Coal Tattoo

Suit to challenge U.S. funding for coal exports


Here’s some interesting news from the Chesapeake Climate Action Network:

Environmental groups today filed the first-ever lawsuit challenging the federal government’s financing for the export of Appalachian coal from the United States. The U.S. government approved this financial support for coal exports without considering the increased toxic air and water pollution that could affect communities near the mines and ports, and along the railways that connect them.

The groups filing the lawsuit charge that the U.S. Export-Import Bank (Ex-Im Bank) violated federal law by providing a $90 million loan guarantee to Xcoal Energy & Resources without reviewing the environmental impacts as required under the National Environmental Policy Act (NEPA). According to Ex-Im Bank, the taxpayer-backed financing, approved on May 24, 2012, will help leverage a billion dollars in exports of coal mined in Appalachia. The coal will be shipped from ports in Baltimore, Maryland and Norfolk, Virginia to markets in Japan, South Korea, China and Italy.

As readers well know, with cheap natural gas pushing coal into a much smaller part of the domestic steam coal market, Appalachian mine operators are increasing interested in pumping up their share of the export market, on top of the increases that we’ve already seen.

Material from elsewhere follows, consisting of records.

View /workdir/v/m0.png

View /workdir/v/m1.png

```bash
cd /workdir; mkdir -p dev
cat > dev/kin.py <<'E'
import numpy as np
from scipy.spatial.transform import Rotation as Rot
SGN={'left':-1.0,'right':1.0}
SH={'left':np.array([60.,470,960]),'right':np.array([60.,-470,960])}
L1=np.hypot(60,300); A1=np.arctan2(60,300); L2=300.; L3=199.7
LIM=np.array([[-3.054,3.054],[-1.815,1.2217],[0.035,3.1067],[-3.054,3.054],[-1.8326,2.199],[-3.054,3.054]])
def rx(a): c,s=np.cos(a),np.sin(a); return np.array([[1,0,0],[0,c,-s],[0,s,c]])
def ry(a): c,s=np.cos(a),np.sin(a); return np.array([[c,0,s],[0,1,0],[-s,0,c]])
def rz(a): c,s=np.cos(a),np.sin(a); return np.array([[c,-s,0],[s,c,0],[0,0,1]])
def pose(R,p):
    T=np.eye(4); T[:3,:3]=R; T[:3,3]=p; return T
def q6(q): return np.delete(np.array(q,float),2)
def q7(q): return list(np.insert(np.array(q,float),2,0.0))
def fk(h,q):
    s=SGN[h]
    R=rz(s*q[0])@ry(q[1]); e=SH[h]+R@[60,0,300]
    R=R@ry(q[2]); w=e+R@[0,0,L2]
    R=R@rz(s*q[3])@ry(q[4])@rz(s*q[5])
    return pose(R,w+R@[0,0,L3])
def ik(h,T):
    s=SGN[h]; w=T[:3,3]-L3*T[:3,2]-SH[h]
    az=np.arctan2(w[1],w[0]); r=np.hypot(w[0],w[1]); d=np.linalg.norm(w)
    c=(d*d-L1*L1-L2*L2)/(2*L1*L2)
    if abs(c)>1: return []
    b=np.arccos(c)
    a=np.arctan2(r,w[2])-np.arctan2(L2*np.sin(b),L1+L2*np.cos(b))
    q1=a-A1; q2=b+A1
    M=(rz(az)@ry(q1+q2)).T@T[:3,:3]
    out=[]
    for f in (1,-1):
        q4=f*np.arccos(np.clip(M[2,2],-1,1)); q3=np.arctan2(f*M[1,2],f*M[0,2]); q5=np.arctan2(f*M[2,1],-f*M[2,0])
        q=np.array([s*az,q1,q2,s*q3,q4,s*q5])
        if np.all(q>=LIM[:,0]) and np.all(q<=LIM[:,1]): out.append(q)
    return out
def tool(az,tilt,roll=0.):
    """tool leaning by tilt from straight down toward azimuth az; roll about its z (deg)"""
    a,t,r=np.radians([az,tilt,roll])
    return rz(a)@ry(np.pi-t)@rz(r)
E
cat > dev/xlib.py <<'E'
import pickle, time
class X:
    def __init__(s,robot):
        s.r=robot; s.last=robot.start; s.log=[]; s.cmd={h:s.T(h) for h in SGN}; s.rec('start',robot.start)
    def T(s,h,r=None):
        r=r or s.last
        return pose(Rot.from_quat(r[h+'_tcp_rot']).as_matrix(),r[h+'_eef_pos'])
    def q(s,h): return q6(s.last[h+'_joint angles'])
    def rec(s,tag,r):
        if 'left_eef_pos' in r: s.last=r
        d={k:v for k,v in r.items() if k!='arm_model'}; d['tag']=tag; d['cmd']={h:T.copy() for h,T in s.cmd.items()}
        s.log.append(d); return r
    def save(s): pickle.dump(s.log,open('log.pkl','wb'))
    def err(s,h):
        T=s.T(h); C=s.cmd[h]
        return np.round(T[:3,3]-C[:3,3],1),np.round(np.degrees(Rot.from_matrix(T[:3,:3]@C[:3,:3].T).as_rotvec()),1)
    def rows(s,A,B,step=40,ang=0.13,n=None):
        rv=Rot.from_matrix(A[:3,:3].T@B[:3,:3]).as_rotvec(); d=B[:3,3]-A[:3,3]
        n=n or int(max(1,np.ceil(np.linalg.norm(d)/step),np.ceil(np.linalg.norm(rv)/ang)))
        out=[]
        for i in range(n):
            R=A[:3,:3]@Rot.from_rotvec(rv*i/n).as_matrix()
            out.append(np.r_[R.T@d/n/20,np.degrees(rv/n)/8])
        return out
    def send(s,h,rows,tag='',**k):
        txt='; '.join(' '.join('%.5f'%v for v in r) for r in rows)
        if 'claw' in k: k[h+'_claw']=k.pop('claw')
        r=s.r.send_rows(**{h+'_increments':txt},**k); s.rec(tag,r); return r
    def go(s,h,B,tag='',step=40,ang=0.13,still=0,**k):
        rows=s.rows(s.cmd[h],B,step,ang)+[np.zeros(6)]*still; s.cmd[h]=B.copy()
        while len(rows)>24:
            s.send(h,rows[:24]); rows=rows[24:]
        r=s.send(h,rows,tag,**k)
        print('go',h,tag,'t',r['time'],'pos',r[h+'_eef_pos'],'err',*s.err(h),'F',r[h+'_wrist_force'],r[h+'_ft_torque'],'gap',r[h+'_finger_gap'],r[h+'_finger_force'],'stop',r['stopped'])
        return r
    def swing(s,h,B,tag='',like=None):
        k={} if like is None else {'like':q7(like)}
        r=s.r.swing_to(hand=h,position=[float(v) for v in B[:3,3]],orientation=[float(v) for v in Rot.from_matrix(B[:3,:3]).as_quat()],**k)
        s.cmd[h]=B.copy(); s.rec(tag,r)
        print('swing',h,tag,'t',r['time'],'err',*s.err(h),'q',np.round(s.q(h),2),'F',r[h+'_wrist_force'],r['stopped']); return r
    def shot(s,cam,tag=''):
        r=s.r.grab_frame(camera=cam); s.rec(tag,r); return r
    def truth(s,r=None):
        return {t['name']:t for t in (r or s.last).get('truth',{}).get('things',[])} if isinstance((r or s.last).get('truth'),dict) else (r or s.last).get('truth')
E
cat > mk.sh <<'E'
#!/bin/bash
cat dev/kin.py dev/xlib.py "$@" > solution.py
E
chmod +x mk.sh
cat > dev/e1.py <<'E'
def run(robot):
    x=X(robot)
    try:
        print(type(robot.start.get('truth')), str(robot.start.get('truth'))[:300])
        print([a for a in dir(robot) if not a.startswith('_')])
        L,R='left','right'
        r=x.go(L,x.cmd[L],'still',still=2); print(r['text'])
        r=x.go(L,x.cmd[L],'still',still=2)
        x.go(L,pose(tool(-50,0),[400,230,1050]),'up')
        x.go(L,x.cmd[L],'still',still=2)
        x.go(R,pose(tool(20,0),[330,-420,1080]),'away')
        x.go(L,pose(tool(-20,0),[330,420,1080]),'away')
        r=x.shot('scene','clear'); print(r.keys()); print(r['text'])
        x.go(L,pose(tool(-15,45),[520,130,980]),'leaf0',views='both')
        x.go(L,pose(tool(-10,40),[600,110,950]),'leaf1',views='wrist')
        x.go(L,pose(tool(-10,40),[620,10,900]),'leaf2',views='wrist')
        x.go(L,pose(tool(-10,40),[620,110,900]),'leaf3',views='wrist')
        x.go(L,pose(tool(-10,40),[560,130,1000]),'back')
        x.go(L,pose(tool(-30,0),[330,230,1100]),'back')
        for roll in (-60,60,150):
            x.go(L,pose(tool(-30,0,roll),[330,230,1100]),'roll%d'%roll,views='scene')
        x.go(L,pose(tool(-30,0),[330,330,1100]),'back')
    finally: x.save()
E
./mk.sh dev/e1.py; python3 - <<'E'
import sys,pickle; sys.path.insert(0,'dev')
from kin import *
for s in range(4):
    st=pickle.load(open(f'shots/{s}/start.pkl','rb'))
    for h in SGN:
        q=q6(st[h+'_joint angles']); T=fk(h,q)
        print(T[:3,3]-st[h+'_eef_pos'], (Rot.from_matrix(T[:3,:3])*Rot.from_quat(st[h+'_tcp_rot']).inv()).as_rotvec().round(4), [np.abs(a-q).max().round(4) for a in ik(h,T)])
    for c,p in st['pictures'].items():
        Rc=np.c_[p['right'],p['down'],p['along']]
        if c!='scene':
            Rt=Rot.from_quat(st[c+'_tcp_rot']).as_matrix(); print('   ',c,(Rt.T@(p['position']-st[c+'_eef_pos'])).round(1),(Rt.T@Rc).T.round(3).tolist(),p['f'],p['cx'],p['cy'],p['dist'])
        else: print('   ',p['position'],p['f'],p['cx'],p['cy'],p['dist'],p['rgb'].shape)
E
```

A press release about the new lawsuit explains:

While U.S. coal consumption has declined gradually over the past 10 years, U.S. coal exports have risen. The array of air, water, safety, health, biodiversity, and other impacts on local communities and ecosystems — which face a chain reaction of increased mining, rail traffic, and port activity — remains woefully unaddressed by state and federal regulators.

“From the mine mouth to the smokestack, from Appalachia to Beijing, Ex-Im’s failure to account for the environmental impacts of U.S. coal exports not only violates the law, but it flies in the face of the agency’s own environmental policy and its Carbon Policy,” said Michelle Chan, Director of Economic Policy Programs at Friends of the Earth.